A outra questão, que está de acordo com algumas questões de minha própria pesquisa, é se o paciente está sofrendo de ansiedade grave, tal como representado por pensamentos ansiosos que o paciente não consegue controlar. Isto pode ser um sério fator de risco para suicídio. Em um estudo recente com 32.000 prontuários de pacientes bipolares,[2] o maior fator de risco para suicídio foi ser do sexo masculino e ter transtorno de ansiedade comórbido, comparado a ser jovem e ter um transtorno relacionado ao uso de droga, que são preditivos de tentativas de suicídio, mas não necessariamente suicídio.


Medscape: Quais são os desafios inerentes para medicar pacientes com transtorno bipolar que podem correr risco de suicídio?


Dr. Fawcett: Os pacientes deprimidos com transtorno bipolar normalmente não lembram muito bem de suas manias. Por isso, algumas vezes é difícil colher a história de uma mania anterior, porque os pacientes esquecem ou acreditam que estavam normais durante o episódio de mania. Se você tratar tais pacientes com um antidepressivo, pode piorar suas condições, colocando-os sob maior risco, caso desenvolvam humor cíclico ou estado misto. Isto é uma coisa que faz com que o tratamento de depressão em um paciente bipolar seja mais complicado quando comparado ao paciente unipolar. A outra situação desafiadora é o paciente com agitação presente ou ciclagem rápida de humor que tem que estar mais estável antes que você possa tratar sua depressão.


Medscape: Em um artigo de 2005 que você escreveu para Medscape,[3] você disse que “certas formas de psicoterapia, particularmente terapia comportamental dialética, e talvez terapia cognitivo-comportamental e terapia interpessoal podem reduzir o risco de suicídio a longo prazo.” Por favor explique isso.

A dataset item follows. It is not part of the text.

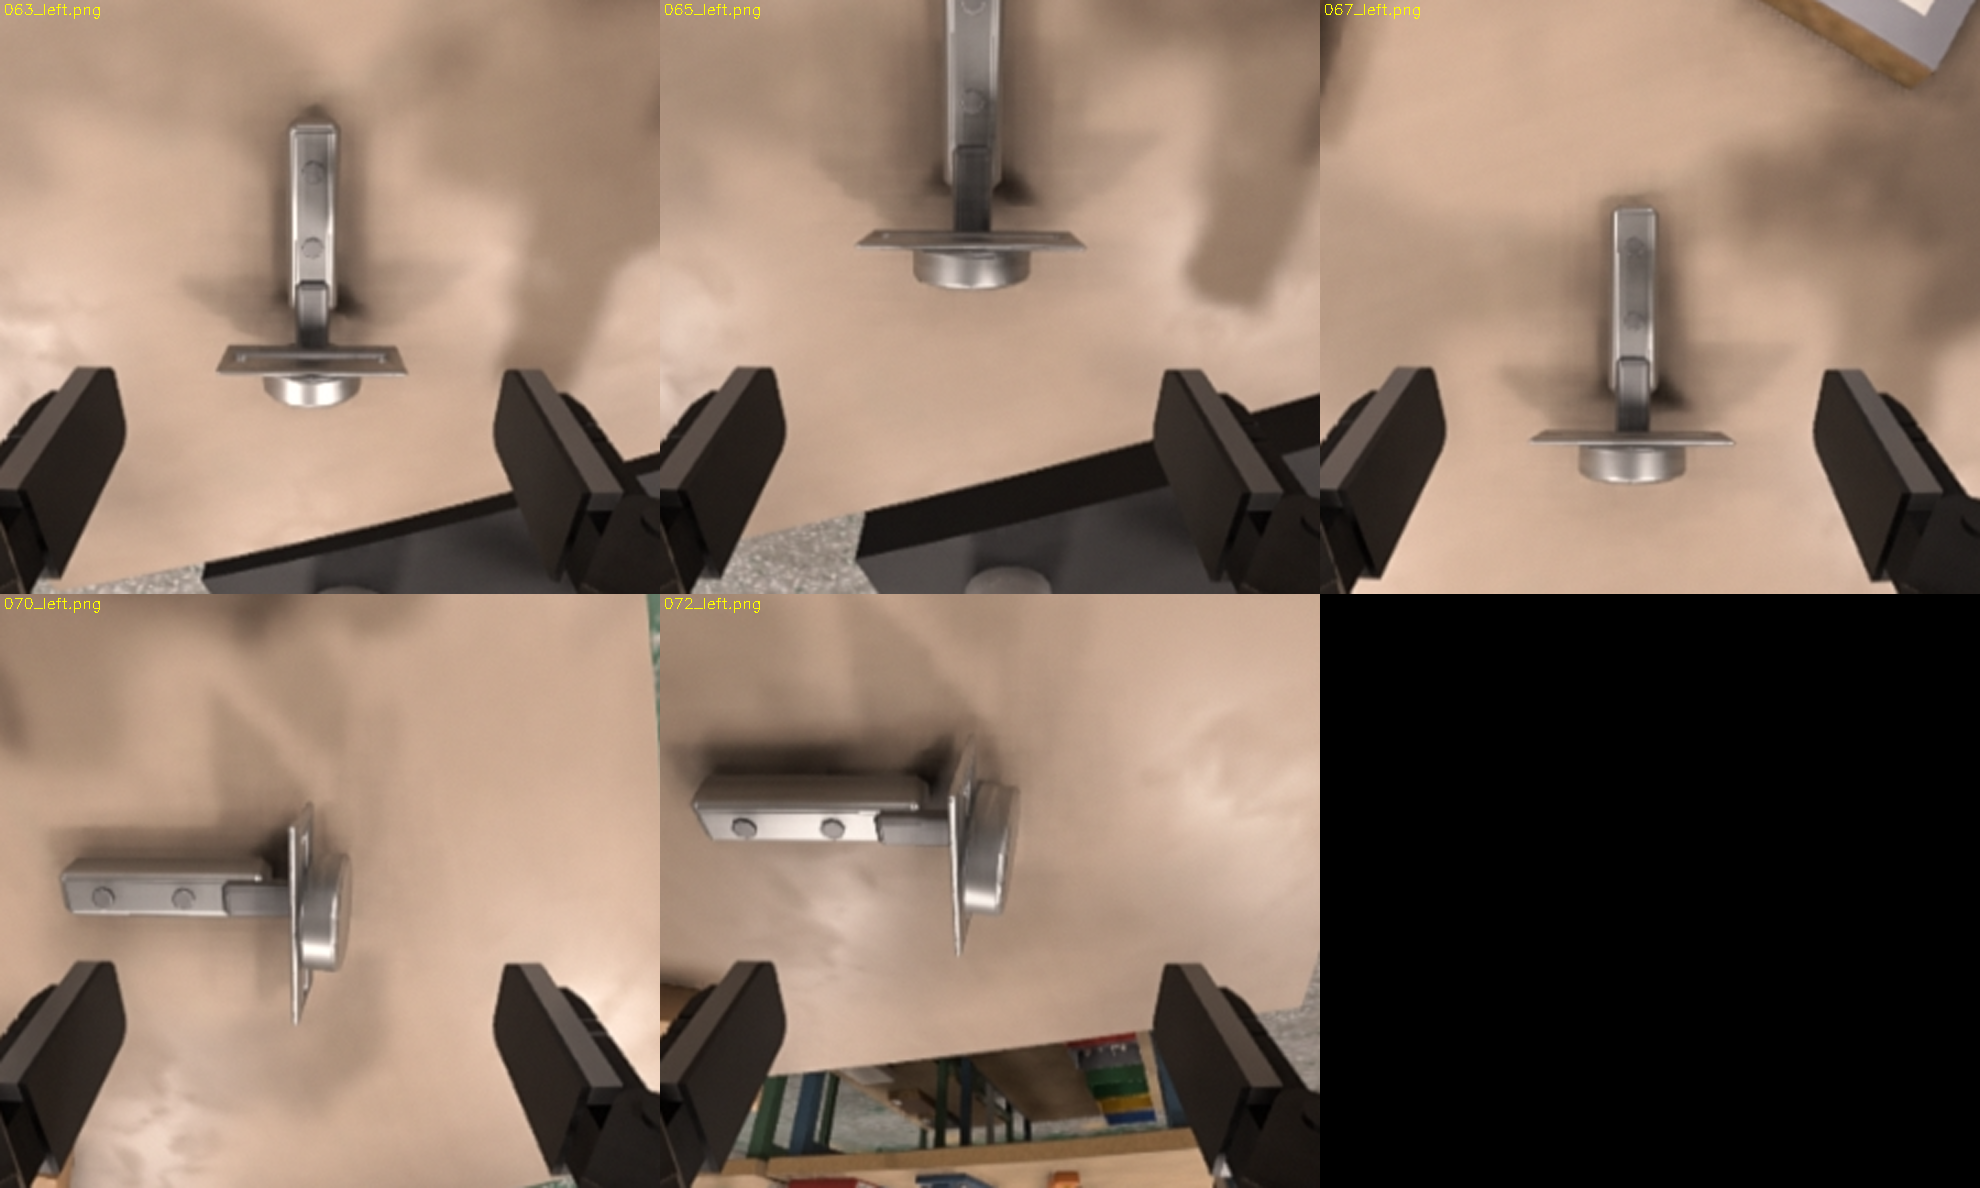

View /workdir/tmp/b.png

Dr. Fawcett: Quando estiver avaliando pacientes com transtorno bipolar em relação ao risco de suicídio, o médico deve ter duas questões em mente. A primeira é o risco de curto prazo, que requer o tratamento da ansiedade do paciente ou da gravidade de seus ciclos de humor. Isto deve ser tratado, como discutido nesta entrevista, com medicações que possam reduzir rapidamente a ansiedade e agitação. Este não é o caso em que o paciente precisa de psicoterapia. Em controle de risco de longo prazo, no entanto, estas terapias podem ser eficazes. A terapia comportamental dialética pode ajudar pessoas com comportamento impulsivo e impulsos destrutivos, e é particularmente útil para pessoas com transtornos de personalidade, que tendem a materializar seus conflitos ao invés de pensar ou falar sobre eles. A terapia cognitivo-comportamental auxilia no estado de desesperança, que está relacionado com suicídio e o sentimento de que nada vai melhorar. A taxa de redução de suicídio é maior em pacientes bipolares que se mantêm em tratamento medicamentoso por seis meses ou mais.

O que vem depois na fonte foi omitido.